En la mayoría de los casos en que la Biblia se refiere a creer o a tener fe, podríamos emplear
cualquiera de las dos palabras indistintamente. La palabra hebrea que más se traduce como
"creer" en el Antiguo Testamento, según el Diccionario Expository de palabras bíblicas: "gira en
torno a los conceptos de convicción, fe y confianza; términos que en general son sinónimos.
Igualmente, en el Nuevo Testamento en la mayoría de los casos, los significados de ‘convicción’ y
‘fe’ son equivalentes" para la palabra griega que más frecuentemente se traduce como "fe".

Tal "semejanza" puede llevarnos a pensar que de hecho no hay ninguna diferencia entre los dos
conceptos. En realidad, la idea de que convicción y fe son esencialmente lo mismo es un principio
central del protestantismo, según el cual, para ser salvo basta "creer" en el nombre de Jesucristo.

Hechos 16 es un ejemplo del Nuevo Testamento que se cita para decir que creer es lo único
necesario para la salvación. El apóstol Pablo y su compañero Silas habían sido puestos en prisión
en la ciudad romana de Filipos, que actualmente pertenece a Grecia. Estando los dos orando y
cantando himnos a Dios a la medianoche, hubo un temblor de tierra que abrió todas las puertas de
la cárcel y soltó las cadenas de los prisioneros. El carcelero se despertó con la conmoción y pensó,
confundido, que todos los detenidos habían escapado. Estaba a punto de suicidarse porque sabía
que la evasión de los prisioneros bajo su guardia significaba su propia ejecución. PeroPablo detuvo
al hombre asegurándole que todos los prisioneros estaban allí. Extrañado por los hechos y
convencido de que Pablo poseía la verdad sobre la salvación, el carcelero "se precipitó adentro, y
temblando, se postró a los pies de Pablo y de Silas; y sacándolos, les dijo: Señores, ¿qué debo
hacer para ser salvo?" (Hechos 16:29-30).

La respuesta fue: "Cree en el Señor Jesucristo, y serás salvo" (v. 31).

Basados en versículos como este, millones entre quienes se declaran cristianos, están seguros de
que si creen en el Señor Jesucristo, eso basta para la salvación. Incluso se burlan y llaman
"salvación por obras" la idea de que su creencia debe ir acompañada con pruebas tangibles de que
esta produzca alguna diferencia en su vida personal.

Lo anterior resalta una diferencia clave entre creer y tener fe. En muchos aspectos, creer es un acto
interior de reconocimiento mental o intelectual, mientras que la fe es la creencia en acción. Las dos
son necesarias, una sienta las bases para que la otra produzca nuestra reacción con fe ante el Dios
en quien creemos.

EL PASO SIGUIENTE

El apóstol Pablo escribió: "Sin fe es imposible agradar a Dios; porque es necesario que el que se
acerca a Dios crea que le hay, y que es galardonador de los que le buscan" (Hebreos 11:6). Este
pasaje describe una fe que trae dos requisitos. No solo hay que creer en la existencia de Dios, sino
que también es preciso entender que Él recompensa a quienes lo busquen con diligencia. Un
examen de estos dos elementos nos ayuda a ver la diferencia entre creer y tener fe.

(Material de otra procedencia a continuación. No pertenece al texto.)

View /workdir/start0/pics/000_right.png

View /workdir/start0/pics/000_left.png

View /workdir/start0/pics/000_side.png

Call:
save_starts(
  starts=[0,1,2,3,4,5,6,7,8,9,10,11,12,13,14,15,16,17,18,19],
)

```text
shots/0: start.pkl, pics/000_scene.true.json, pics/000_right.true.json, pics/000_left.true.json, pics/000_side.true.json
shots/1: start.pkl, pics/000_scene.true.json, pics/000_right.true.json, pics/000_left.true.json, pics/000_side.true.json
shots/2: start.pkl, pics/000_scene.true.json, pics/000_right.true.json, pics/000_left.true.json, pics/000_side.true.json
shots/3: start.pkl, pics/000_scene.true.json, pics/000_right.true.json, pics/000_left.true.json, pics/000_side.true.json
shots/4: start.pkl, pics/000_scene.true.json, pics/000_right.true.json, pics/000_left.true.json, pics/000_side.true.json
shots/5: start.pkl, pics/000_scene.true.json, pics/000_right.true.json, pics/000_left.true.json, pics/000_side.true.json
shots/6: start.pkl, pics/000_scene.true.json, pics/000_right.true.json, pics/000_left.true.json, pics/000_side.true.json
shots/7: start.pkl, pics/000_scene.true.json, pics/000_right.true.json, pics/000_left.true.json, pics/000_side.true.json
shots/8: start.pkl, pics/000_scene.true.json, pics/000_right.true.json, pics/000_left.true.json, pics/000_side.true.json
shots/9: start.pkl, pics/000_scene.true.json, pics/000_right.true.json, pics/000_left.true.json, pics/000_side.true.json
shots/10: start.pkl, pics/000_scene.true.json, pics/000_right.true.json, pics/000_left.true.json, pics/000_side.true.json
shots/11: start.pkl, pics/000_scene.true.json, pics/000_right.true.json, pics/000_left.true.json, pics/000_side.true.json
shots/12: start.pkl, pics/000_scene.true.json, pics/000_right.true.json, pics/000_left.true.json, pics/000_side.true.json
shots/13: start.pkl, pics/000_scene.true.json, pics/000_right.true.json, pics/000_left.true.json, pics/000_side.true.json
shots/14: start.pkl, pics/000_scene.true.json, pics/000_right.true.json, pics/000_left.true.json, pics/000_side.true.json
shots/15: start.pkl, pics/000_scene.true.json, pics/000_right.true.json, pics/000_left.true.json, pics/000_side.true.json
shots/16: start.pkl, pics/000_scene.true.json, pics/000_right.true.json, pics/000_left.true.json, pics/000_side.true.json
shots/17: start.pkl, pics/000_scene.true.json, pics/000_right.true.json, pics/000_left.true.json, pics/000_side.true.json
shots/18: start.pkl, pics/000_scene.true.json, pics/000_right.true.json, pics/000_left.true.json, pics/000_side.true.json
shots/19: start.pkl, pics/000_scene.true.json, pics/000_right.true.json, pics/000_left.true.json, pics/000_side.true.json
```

Creer en Dios es el primer paso, y muy necesario. Évidentemente, no vamos a obedecer a un Dios
si no creemos que existe. ¿Acaso basta creer? Santiago escribió: "Tú crees que Dios es uno; bien
haces. También los demonios creen, y tiemblan" (Santiago 2:19). Los demonios, que antes fueron
ángeles con acceso al trono de Dios en el Cielo, no tienen la menor duda sobre la existencia de
Dios. Pero su falta de convicción no los lleva a obedecer al Dios en quien creen. Aquí comenzamos
a ver la importancia del segundo requisito de la fe.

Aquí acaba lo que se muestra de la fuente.